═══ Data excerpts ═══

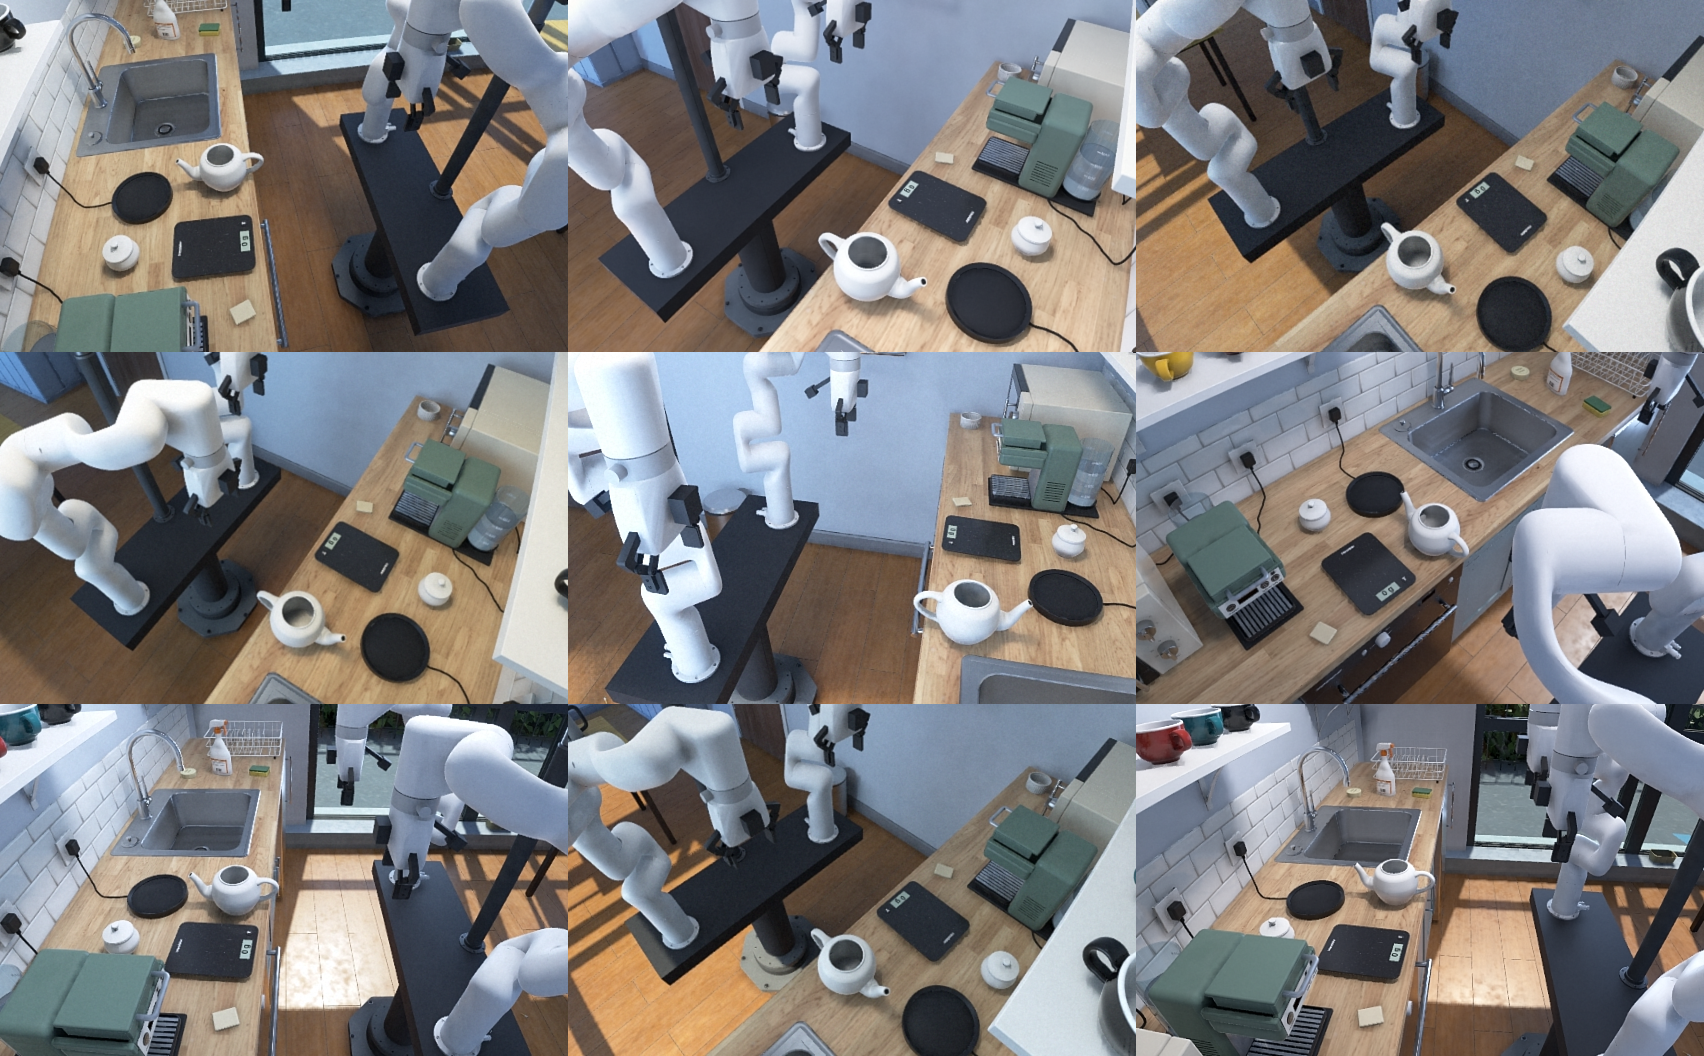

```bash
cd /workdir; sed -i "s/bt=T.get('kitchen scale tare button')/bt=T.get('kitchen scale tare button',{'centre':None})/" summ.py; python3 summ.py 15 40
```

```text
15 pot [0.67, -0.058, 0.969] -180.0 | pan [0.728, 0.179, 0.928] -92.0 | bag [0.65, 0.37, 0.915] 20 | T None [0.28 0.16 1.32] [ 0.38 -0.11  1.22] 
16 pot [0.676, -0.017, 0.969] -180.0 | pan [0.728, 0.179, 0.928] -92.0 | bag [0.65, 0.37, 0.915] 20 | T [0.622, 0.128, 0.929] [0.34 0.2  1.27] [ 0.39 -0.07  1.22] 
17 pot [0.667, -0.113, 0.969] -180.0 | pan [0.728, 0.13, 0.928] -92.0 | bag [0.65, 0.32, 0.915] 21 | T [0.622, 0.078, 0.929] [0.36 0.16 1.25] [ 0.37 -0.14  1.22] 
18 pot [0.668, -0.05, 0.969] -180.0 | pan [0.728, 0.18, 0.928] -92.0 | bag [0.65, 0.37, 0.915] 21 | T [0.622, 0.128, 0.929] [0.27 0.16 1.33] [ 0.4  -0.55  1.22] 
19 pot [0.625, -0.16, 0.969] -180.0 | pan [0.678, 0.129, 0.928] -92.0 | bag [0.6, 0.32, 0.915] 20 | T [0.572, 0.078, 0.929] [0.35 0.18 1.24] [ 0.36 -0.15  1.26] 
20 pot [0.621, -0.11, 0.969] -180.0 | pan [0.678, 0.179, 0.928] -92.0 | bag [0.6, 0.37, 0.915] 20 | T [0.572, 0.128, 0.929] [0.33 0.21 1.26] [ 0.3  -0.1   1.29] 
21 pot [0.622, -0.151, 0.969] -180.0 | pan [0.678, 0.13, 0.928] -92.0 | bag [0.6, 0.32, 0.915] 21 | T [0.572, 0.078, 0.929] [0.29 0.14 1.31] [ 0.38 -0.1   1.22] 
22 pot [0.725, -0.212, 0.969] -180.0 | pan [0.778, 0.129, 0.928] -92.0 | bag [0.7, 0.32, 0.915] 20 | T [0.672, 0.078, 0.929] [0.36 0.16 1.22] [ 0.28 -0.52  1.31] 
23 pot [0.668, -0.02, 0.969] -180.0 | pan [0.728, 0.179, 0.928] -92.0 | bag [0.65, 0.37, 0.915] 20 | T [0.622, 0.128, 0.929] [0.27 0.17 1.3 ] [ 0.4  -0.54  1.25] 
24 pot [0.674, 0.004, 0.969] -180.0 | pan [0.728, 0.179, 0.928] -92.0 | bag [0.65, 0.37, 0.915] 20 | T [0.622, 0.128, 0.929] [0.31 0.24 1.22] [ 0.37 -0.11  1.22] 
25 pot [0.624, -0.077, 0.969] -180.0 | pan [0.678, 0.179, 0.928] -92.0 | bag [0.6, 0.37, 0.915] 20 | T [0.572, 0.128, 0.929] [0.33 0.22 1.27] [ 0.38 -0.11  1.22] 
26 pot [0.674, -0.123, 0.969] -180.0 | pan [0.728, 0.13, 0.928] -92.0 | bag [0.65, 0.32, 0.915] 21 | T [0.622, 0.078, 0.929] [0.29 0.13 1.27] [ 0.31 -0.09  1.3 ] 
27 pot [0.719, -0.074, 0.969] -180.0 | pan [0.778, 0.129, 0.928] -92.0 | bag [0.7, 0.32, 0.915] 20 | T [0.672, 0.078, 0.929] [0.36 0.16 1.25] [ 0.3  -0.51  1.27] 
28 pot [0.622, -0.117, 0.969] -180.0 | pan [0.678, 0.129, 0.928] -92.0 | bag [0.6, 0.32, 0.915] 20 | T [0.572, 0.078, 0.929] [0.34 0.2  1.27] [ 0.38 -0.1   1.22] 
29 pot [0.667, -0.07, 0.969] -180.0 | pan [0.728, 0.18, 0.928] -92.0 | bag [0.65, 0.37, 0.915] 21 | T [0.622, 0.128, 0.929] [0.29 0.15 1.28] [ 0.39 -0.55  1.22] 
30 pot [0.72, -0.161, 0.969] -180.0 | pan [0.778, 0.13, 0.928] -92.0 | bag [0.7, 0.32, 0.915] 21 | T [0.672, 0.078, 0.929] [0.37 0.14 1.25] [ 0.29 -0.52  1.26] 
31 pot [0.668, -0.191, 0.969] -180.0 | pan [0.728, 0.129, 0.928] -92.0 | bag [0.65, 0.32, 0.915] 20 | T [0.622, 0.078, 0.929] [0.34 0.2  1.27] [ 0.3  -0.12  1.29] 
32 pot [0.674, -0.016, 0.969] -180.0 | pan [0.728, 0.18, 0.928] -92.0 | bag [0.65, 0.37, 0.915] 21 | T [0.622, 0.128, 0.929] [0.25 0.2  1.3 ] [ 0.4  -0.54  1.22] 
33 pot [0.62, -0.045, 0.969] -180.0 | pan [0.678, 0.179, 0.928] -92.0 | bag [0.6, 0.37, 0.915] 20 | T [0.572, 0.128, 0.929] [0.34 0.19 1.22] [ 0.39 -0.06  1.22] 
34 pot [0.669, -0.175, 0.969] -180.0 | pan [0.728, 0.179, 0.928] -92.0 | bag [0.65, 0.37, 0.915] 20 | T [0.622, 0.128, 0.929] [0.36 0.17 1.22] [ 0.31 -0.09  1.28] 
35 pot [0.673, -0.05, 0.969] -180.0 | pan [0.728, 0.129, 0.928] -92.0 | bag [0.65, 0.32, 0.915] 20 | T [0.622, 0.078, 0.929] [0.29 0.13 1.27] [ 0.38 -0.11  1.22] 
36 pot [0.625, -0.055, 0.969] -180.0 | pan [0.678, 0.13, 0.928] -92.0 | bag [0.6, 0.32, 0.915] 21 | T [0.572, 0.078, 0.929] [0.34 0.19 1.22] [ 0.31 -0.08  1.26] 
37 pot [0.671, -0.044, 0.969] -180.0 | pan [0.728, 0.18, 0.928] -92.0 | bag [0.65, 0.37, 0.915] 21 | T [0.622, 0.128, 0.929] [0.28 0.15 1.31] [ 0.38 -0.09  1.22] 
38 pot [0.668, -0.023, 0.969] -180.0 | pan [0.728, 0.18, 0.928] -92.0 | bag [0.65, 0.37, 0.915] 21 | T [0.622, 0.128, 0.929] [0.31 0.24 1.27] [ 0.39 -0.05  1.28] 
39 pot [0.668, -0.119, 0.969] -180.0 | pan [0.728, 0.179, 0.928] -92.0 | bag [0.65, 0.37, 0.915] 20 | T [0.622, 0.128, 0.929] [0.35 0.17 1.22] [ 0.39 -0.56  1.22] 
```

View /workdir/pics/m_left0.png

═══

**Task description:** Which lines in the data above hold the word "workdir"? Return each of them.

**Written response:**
cd /workdir; sed -i "s/bt=T.get('kitchen scale tare button')/bt=T.get('kitchen scale tare button',{'centre':None})/" summ.py; python3 summ.py 15 40
View /workdir/pics/m_left0.png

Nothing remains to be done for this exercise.